Les désavantages du no-poo: 

  • La phase de transition: Comme vous le verrez plus bas, on ne passe pas au no-poo du jour au lendemain… Il y a donc une phase de transition durant laquelle les cheveux doivent s’adapter à ce nouveau mode de soins et de lavages. De plus, étant donné que le no-poo n’utilise pas de silicone, les cheveux sont mit à nu, découvert de cette couche de protection qui cache le véritable état de nos cheveux… Les silicones fonctionnent comme un fond de teint qui « cache la misère », nos cheveux en dessous ne sont donc pas forcément dans un très bon état et beaucoup de soin voir même des coupes seront nécessaire pour rattraper le coup! Cela prend du temps, mais le résultat est très satisfaisant.
  • Le parfum: Au no-poo, plus de parfum pour donner une bonne odeur à nos cheveux… On apprend à faire avec, à remplacer les odeurs chimiques par des parfums plus naturel, mais ce n’est pas toujours pareil… Mes cheveux ne puent pas, loin de là! Mais ils n’ont plus cette odeur de fraicheur que pouvaient leurs apportés les shampoing conventionnels. Au début c’est un peu déstabilisant, mais on s’y fait assez rapidement et certaine odeur chimique des autres nous deviennent même désagréable!
  • Les loupés: Malgré tout ses bienfaits, il arrive parfois que nous vivions de petits loupés lorsqu’on est au no-poo.

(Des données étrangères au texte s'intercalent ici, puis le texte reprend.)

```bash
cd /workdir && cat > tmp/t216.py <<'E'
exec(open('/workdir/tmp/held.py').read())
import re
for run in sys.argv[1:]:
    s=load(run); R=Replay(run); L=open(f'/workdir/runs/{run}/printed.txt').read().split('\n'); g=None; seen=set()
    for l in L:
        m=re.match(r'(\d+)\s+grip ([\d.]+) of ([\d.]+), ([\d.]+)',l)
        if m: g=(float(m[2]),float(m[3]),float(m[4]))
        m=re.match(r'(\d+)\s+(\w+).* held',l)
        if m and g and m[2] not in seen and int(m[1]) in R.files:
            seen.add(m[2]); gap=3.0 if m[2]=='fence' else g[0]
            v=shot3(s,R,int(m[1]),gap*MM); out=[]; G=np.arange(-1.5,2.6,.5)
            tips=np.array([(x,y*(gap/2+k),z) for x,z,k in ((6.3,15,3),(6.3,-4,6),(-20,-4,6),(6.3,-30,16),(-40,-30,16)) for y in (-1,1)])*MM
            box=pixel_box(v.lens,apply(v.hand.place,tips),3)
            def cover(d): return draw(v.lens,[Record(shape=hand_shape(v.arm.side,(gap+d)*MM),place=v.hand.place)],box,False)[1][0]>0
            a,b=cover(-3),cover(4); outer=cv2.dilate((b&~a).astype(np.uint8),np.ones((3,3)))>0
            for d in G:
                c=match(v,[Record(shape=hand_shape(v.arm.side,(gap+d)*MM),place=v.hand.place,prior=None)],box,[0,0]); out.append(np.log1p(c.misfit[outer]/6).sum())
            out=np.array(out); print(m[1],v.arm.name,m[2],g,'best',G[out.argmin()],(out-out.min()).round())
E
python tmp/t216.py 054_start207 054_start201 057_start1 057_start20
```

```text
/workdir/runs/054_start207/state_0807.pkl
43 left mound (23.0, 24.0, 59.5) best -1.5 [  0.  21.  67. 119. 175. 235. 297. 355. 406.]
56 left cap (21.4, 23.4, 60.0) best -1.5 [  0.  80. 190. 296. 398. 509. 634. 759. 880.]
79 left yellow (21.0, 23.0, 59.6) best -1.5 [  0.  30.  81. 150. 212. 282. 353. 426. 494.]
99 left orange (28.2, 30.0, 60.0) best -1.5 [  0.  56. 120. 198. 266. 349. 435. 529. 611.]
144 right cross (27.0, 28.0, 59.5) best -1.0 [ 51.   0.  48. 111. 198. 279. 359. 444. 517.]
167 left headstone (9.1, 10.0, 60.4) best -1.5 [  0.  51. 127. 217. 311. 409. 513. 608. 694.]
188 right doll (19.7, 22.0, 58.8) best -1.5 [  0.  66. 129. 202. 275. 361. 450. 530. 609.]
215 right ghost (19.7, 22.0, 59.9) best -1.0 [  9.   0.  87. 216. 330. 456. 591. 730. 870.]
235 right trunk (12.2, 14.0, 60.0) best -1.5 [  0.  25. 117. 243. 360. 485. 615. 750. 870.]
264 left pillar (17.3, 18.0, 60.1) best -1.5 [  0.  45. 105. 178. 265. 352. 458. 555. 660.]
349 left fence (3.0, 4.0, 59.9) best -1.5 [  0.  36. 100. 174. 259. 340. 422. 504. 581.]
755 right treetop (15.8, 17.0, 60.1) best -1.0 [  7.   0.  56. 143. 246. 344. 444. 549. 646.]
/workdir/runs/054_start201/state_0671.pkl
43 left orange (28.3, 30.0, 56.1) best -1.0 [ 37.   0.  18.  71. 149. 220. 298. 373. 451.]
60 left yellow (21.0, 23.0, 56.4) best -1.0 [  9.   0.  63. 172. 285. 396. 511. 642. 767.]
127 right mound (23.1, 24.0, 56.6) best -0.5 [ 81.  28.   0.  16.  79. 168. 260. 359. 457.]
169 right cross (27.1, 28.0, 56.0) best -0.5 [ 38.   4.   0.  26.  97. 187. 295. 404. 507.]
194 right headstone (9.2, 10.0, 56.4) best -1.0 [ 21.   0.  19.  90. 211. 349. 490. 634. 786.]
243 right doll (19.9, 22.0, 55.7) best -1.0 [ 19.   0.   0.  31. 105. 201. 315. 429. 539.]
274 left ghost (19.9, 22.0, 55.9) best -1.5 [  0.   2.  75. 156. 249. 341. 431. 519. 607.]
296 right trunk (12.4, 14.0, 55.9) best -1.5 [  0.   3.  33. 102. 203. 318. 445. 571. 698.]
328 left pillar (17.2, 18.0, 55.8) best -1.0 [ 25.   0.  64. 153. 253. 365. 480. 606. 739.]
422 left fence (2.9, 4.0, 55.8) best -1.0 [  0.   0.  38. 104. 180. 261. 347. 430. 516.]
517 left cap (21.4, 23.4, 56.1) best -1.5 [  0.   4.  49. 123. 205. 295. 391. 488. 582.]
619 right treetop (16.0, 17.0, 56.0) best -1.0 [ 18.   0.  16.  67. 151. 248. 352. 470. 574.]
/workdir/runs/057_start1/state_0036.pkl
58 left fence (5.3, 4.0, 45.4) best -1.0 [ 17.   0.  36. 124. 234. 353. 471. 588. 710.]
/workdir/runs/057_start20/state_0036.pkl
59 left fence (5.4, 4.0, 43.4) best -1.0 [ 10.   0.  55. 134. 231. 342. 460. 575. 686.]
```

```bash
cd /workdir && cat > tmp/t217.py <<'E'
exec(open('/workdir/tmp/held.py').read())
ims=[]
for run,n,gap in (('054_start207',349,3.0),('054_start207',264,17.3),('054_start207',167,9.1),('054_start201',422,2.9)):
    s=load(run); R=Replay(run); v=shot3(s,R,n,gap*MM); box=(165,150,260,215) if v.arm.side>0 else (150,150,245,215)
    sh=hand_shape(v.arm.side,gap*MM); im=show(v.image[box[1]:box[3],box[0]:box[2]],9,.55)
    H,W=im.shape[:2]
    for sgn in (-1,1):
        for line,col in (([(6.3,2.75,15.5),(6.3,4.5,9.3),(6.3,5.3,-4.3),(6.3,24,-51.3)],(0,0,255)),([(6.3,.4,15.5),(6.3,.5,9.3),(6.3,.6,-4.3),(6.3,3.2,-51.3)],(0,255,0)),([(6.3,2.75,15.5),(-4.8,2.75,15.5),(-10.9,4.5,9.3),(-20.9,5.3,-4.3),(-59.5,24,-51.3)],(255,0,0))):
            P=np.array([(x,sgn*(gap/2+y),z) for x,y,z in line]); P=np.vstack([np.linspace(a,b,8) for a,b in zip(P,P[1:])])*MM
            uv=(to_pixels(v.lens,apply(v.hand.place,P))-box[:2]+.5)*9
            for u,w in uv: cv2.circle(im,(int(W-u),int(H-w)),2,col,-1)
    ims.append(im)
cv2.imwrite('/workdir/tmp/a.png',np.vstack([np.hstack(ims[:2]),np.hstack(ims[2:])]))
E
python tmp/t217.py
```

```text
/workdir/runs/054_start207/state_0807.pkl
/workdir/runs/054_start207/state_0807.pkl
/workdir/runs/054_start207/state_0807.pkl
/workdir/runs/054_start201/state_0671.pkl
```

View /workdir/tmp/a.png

Au début surtout, mais cela m’arrive même encore maintenant ! Un lavage au rhassoul qui n’a pas réussi à faire partir un bain d’huile, un oeuf qui se transforme en omelette dans les cheveux car on a utilisé de l’eau de rinçage trop chaude, des poudres qui ne sont pas bien partie et qui se retrouve dans la brosse ou même un soin au yogurt qui tourne et qui donne une bonne odeur d’étable à notre chevelure… Cela peut arriver occasionnellement, ce qui n’est pas toujours pratique selon les situations, même si on arrive toujours à rattraper le coup… ou cacher la misère.

 

Marche à suivre:

Bien sur on ne passe pas du jour au lendemain à un lavage au shampoing traditionnel à une chevelure magnifique et uniquement entretenue au no-poo. Voici les différentes étapes pour passer au no-poo tout en douceur. Ces étapes sont celles que j’ai moi-même vécues, mais je pense qu’il existe autant de manière de faire que de personne qui pratique le no-poo. N’hésitez pas à faire vos expériences, à aller vous renseigniez sur d’autre blog, groupe Facebook & co afin de trouver la méthode qui vous conviendra le mieux !

  • Les shampoing clean: La première étape pour passer au no-poo de manière douce est d’échanger ses shampoings traditionnels contre un shampoing clean. Ainsi, les cheveux pourront commencer à s’habituer à ne plus être soigner avec des silicones & co. Personnellement, je ne l’ai pas fait, étant passée au no-poo du jour au lendemain, mais je pense que cela peut en aider certain/es ! Il existe de nombreuse marques de shampoing clean: Weleda, Lavera, Lamazuna (shampoing solide) et bien d’autres que je n’ai pas en tête !
  • La clarification: Par la suite, afin de débarrasser vos cheveux de toutes les matières nocives qu’ils ont encore dans leur fibre, je vous conseil de faire une clarification. C’est à dire de laver vos cheveux avec du bicarbonate de soude! Comme pour les autres poudre, il vous suffit de mélanger 3 cuillères à soupe (plus ou moins selon votre longueur) avec un peu d’eau afin d’obtenir une pâte. Vous pourrez ensuite appliquer cette pâte sur vos racine préalablement mouillée et laisser poser quelques minutes (le temps de vous laver le corps par exemple). Ensuite, il vous faudra bien rincer à l’eau clair puis faire un rinçage au vinaigre de cidre (VDC) – 3cs de vinaigre de cidre pour 1L d’eau. Cela va permettre de rééquilibrer le Ph des cheveux. Le vinaigre de cidre est également un excellent après-shampoing puisqu’il resserre les écailles des cheveux, ce qui les fait briller et les rend plus facile à démêler. Je vous en parlerais plus spécifiquement dans un prochain article.
  • Les lavages au no-poo: Il existe des dizaine de manière de vous laver les cheveux au no-poo. Bicarbonate, rhassoul, shikakai, henné, oeuf, miel, farine de pois-chiche… Il vous suffira alors de laver vos cheveux avec ces matières plutôt que vos shampoings habituels. Je ferais un article spécifique sur ces différentes matières lavantes prochainement.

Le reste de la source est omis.